How to Address Workplace Gender Bias
A new study finds that women are often cut off from the management pipeline early. The fix requires some data gathering and rethinking promotions.
Good news first: There’s been some genuine traction in efforts to help women gain access to the C-suite. According to the latest Women in the Workplace report from McKinsey & Company and LeanIn.org, 28 percent of U.S. corporate C-suite roles are occupied by women, an 11-point jump from 2015, when the organizations began their annual survey.
OK, that’s more like good–ish news; 28 percent isn’t anybody’s idea of parity, and the percentage of women of color in those top roles is still abysmal, at 6 percent. Still, it’s progress. What stands in the way of better, faster progress?
According to the report, much of the problem has to do with what’s going on at the other end of the employer spectrum.
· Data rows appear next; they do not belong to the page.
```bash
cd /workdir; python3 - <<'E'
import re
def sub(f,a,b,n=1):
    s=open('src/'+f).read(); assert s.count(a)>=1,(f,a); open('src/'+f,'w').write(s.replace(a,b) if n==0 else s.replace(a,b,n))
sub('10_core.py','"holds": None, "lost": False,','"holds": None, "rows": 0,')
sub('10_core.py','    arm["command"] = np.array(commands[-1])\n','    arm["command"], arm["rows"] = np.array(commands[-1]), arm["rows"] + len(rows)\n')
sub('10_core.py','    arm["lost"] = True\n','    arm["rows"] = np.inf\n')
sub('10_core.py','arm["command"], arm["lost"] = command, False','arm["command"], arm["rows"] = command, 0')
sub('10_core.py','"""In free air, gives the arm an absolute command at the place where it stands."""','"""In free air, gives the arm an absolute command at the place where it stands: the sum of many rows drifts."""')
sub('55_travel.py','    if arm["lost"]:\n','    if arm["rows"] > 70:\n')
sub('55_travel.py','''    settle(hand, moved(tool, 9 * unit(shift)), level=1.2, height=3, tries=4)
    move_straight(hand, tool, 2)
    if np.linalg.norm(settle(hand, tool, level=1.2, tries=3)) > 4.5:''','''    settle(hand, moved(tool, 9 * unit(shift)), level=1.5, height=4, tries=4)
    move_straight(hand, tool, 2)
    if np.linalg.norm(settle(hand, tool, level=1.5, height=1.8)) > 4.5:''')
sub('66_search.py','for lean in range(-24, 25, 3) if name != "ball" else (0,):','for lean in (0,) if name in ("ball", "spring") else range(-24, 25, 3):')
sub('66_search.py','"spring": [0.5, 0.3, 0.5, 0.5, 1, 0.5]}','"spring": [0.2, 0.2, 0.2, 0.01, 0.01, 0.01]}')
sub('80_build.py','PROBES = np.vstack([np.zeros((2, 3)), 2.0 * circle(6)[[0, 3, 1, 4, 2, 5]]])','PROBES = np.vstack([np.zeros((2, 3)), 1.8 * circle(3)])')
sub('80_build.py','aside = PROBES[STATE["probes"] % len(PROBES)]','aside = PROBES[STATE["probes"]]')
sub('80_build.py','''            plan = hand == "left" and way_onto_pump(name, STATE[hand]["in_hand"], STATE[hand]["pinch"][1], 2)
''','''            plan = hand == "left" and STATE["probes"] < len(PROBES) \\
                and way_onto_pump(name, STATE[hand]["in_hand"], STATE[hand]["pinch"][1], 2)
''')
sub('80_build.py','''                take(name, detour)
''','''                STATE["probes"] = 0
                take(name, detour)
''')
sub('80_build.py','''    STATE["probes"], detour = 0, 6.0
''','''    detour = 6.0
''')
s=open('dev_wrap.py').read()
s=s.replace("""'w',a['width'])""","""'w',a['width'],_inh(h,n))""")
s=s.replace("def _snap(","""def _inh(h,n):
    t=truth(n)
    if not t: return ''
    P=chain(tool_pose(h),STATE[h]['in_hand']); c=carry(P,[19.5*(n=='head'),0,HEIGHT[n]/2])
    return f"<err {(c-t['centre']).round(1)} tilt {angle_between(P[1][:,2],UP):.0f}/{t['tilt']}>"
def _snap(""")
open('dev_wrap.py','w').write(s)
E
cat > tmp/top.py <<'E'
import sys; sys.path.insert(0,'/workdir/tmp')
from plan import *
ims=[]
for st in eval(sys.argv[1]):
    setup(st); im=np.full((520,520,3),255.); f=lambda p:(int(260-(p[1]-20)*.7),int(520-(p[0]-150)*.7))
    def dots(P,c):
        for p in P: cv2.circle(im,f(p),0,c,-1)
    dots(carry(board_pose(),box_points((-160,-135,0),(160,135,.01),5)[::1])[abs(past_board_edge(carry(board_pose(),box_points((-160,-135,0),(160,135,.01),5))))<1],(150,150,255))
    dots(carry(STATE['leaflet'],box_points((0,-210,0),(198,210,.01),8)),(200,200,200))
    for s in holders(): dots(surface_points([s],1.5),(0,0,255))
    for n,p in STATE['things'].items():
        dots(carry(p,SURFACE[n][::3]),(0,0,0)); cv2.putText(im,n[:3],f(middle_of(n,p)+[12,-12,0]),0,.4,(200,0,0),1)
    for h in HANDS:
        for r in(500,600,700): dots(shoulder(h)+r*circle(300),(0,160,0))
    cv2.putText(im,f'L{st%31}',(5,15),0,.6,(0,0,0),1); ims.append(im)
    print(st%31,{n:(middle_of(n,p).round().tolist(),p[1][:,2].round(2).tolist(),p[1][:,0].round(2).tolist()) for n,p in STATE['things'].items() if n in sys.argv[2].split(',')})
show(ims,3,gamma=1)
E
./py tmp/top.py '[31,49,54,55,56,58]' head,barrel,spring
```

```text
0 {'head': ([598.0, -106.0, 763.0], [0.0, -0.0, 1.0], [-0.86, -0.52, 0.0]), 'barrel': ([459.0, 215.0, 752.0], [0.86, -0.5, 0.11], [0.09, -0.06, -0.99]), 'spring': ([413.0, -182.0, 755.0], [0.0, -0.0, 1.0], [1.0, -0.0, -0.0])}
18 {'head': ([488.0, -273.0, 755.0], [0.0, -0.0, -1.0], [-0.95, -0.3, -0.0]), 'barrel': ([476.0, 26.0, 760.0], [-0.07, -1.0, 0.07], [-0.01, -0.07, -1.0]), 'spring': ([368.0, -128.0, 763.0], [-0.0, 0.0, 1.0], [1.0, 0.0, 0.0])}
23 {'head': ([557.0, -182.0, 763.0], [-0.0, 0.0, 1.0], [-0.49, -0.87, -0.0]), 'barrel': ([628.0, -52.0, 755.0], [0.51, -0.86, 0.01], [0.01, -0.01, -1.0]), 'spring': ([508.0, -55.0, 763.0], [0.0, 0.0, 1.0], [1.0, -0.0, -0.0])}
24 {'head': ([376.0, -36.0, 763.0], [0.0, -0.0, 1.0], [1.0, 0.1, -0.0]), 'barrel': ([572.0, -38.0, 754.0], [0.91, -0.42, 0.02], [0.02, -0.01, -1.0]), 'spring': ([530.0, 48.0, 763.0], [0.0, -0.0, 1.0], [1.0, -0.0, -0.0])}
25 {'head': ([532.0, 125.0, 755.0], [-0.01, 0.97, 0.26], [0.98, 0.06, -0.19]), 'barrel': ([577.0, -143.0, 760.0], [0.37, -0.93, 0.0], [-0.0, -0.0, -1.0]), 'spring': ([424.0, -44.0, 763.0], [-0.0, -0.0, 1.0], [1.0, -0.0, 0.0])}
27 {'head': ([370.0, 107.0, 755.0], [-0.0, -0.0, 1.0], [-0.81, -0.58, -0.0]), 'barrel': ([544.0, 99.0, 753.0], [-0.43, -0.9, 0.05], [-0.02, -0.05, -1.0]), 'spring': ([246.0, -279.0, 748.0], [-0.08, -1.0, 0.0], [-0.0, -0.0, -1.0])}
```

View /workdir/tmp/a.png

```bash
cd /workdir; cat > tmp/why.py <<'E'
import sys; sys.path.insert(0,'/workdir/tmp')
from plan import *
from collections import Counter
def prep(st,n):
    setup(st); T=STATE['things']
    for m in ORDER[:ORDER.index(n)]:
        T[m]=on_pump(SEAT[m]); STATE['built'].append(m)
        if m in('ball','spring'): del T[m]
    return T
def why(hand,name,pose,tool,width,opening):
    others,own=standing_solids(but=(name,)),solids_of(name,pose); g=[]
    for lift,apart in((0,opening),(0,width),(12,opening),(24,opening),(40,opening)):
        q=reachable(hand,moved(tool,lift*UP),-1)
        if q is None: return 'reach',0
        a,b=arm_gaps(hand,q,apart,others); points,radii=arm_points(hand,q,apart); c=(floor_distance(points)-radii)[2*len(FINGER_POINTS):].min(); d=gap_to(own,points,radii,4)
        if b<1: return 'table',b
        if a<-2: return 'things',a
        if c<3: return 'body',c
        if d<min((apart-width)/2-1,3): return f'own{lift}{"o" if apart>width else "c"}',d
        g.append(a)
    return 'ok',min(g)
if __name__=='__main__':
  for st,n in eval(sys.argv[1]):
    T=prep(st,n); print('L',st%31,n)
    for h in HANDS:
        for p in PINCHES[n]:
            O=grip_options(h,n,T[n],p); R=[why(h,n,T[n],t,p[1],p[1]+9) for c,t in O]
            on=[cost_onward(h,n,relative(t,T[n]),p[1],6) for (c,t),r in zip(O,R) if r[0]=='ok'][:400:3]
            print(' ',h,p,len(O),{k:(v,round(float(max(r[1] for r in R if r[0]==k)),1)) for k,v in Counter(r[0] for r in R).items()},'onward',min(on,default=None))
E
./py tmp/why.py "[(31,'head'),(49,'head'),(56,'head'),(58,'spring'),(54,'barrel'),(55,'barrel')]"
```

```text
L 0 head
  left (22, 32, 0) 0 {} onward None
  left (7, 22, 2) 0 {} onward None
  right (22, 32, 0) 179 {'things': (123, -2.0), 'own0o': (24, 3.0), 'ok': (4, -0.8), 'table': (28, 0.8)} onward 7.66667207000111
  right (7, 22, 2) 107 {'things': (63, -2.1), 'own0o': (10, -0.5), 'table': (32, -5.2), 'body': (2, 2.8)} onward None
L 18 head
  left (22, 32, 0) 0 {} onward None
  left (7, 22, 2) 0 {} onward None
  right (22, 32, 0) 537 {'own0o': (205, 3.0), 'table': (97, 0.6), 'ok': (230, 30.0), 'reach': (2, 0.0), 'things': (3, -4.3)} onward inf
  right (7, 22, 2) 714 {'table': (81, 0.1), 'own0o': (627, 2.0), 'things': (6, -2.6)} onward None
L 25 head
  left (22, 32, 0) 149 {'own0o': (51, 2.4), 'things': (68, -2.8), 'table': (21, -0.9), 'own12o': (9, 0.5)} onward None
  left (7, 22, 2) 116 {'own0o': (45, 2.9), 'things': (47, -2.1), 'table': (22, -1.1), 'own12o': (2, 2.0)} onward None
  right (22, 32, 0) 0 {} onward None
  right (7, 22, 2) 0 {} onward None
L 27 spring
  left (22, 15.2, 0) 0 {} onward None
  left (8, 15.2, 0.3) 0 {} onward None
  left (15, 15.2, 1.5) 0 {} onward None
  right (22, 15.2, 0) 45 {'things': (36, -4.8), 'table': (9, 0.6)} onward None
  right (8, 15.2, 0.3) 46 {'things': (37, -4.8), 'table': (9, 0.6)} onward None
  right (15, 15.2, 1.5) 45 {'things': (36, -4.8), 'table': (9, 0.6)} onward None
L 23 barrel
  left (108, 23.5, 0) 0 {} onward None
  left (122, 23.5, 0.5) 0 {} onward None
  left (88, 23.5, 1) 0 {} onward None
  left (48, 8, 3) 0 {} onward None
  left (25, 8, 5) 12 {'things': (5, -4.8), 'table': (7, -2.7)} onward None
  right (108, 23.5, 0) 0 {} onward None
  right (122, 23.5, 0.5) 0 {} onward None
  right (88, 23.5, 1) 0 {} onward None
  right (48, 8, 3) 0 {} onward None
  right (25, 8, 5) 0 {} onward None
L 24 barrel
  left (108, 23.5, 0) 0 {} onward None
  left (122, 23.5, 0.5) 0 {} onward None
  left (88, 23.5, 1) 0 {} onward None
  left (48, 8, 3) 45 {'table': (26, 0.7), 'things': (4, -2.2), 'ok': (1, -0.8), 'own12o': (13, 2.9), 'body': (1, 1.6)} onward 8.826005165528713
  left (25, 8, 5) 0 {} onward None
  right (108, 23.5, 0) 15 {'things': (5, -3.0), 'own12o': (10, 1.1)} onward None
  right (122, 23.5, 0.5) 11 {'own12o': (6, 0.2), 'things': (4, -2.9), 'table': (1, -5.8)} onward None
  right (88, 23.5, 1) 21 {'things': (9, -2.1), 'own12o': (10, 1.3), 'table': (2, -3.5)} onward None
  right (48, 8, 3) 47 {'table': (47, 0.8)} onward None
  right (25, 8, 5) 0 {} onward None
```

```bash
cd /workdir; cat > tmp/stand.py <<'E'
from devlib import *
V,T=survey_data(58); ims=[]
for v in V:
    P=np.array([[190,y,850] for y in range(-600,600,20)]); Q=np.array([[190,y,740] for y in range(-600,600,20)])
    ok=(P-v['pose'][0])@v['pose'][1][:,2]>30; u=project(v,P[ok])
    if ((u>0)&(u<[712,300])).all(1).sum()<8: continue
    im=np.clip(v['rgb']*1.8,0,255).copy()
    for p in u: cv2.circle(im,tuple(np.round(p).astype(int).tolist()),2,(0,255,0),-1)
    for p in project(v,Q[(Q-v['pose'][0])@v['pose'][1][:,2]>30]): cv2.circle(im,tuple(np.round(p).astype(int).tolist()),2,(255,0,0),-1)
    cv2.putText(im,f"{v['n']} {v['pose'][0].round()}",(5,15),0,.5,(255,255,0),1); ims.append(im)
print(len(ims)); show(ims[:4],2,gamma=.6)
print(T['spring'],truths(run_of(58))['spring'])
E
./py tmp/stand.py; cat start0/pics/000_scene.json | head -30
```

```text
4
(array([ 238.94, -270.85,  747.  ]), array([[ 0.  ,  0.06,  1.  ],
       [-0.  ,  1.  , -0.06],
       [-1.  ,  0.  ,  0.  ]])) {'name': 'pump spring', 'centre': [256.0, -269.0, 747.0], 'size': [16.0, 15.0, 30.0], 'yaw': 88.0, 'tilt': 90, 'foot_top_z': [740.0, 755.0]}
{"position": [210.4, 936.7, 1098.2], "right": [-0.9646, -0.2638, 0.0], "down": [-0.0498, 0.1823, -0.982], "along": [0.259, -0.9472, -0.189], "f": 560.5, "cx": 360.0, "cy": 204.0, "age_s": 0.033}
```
Too often, women encounter a “broken rung” that prevents them from being promoted beyond entry-level or low-level managerial positions. And even reaching those levels can require more effort for women than men, the report says: “Women are often hired and promoted based on past accomplishments, while men are hired and promoted based on future potential.”
That means the biases intensify as you look further up the ladder: Men occupy 60 percent of managerial positions and 71 percent of C-suite roles.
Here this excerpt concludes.